Editor's choice
8 Nov 18

McMillan Shakespeare and Eclipx to merge

Exciting news reached the Australian fleet community today. McMillan Shakespeare (MMS) and Eclipx have announced to merge, effective Q1 2019. Eclipx currently has a market value of $735m and was recently approached by another rival, SG Fleet, which made a scrip offer for the company that at the time valued the business at $805m. The SG Fleet bid was declined by the Eclipx board, which described the offer as opportunistic.

Market Leader

Both companies are leading players in the salary packaging (MMS) and operating lease businesses (Eclipx), active in Australia, New Zealand and the United Kingdom. The merger should effectively push the company to the top of the novated lease and fleet management ranking in ANZ. The current situation in both areas is as follows (all figures as published by MMS group):

Novated Lease

  1. Smart Group: 64,000 units
  2. MMS: 63,300 units
  3. SG Fleet: 47,265 units
  4. LeasePlan: 16,000 units
  5. Eclipx: 13,059 units

Combined MMS and Eclipx volumes: 76,359 units

Operating Lease 

  1. Eclipx: 104,001 units
  2. Toyota Fleet Management: 101,000 units
  3. Custom Fleet: 100,000 units
  4. LeasePlan: 100,000 units
  5. SG Fleet: 87,515 units (this number would exclude the Government deal that SG has recently closed)
  6. Orix: 40,000 units
  7. Fleet Care: 30,000 units
  8. Smart Group: 22,000 units
  9. MMS: 21,750 units

Combined MMS and Eclipx volumes: 125,751 units

Rationale of the merger

Both companies believe that the compatibility of their businesses will generate more potential, both in products and service offering and in geographical coverage. The new business will also have a stronger balance sheet position, as liquidity and access to capital will increase. The synergies will generate, according to the MMS announcement of the merger (and therefore, conditionally) AU$ 50 million in annual additional EBIDTA within 3 years.

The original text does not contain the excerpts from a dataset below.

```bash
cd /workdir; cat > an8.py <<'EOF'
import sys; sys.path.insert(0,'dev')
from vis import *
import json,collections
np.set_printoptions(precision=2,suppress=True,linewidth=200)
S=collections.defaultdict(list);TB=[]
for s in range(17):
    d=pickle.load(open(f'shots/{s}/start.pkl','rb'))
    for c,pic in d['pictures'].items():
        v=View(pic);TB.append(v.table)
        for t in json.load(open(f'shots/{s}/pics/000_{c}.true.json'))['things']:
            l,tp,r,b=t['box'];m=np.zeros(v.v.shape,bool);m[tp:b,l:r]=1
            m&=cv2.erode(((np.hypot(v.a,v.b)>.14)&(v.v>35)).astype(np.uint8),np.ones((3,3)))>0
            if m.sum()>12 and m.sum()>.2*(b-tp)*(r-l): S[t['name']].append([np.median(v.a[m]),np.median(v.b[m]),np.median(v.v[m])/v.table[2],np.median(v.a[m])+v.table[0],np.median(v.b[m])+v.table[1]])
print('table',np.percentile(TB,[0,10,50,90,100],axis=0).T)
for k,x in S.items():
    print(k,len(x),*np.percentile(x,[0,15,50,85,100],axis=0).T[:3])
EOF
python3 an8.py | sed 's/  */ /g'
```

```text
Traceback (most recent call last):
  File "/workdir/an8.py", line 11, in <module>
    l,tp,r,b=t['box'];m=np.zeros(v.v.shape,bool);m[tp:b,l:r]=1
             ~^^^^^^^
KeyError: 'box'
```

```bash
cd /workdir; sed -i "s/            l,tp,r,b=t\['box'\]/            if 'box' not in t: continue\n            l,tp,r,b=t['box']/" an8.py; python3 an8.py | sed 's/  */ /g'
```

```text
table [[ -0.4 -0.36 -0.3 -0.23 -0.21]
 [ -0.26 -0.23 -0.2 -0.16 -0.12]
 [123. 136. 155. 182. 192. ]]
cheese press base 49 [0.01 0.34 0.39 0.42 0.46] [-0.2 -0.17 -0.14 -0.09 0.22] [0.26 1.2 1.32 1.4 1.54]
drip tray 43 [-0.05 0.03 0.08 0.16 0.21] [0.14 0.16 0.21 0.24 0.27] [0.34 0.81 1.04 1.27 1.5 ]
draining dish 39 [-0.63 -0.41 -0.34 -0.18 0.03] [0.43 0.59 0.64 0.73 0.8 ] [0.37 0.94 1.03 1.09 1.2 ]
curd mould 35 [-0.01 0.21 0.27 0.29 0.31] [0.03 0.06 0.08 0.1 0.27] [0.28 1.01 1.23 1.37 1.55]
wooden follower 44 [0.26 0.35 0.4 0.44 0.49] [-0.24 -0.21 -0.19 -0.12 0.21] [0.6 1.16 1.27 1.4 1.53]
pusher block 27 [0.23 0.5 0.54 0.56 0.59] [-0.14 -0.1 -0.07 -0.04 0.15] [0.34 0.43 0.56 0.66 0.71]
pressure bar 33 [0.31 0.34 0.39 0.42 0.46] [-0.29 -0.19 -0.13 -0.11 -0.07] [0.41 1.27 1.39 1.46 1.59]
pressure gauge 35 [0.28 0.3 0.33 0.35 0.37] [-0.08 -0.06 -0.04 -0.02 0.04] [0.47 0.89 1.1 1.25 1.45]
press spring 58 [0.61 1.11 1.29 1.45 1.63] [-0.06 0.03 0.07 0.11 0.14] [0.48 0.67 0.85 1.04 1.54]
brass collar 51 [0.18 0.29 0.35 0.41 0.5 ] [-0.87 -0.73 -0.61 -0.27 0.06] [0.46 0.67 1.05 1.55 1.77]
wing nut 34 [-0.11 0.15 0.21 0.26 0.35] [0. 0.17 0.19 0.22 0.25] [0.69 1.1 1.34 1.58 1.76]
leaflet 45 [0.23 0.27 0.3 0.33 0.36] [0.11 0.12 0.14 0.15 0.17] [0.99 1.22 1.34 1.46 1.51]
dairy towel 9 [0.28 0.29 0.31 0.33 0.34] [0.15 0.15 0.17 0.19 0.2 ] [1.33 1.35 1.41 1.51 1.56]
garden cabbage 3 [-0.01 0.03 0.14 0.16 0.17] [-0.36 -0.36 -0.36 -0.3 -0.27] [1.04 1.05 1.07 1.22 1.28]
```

From a product and services point of view, MMS offers Asset Management, Group Remuneration and Retail Finance services, generating AU$ 93 million profit (UNPATA or unadjusted net profit after tax and amortisation). Eclipx has a diversified portfolio of commercial and consumer finance, but also the retail and auction site GraysOnline and Right2Drive, a company that provides for relief vehicles after accidents, generating AU$ 78 million (NPATA).


The 2 boards will merge into one board (3 Eclipx directors will join the MMS board), Mike Salisbury and Mark Blackburn will remain respectively CEO and CFO of the group. The new company will consolidate their IT platforms, although the GraysOnline platform will be used by the 2 companies to drive end of lease returns.

A major shake-up

This is what Sydney-based Shane Curran, APAC Director at Connector, says about the merger: "If this is not a match made in heaven, it’s certainly made somewhere close by. Both businesses have a strong reputation and broad representation in the Australian fleet and leasing market, but their strengths are almost perfectly complementary. Eclipx is not especially well placed in the salary packaging and novated lease fields. At McMillan Shakespeare, it’s almost the opposite. The MMSG business is dominated by RemServ and Maxxia, two of the largest salary packaging businesses in Australia. There’s some overall vertical synergies too. Eclipx holds the GraysOnline business which supports their remarketing, while MMSG has a wide range of general finance, insurance and warranty businesses across Australia and the UK. It will be a big shake-up and will see the combined group as the largest FMO as well as being the largest novated and salary packaging provider in Australia."

Shane continues: "The difficult thing for the business now will be effectively integrating the two businesses and ensuring that they extract the best from both sides. There is an enormous amount of talent and experience in the combined business and they’ll want to make sure that they retain that."

On our question whether the merger will have effect on the development of mobility in Australia, Shane comments: "I don’t see at this stage any real mobility capability emerging in the Australian market although the effort is being made. Eclipx/MMSG are no different in this regard. I’d place the Australian market generally about 3-5 years behind Europe in terms of mobility."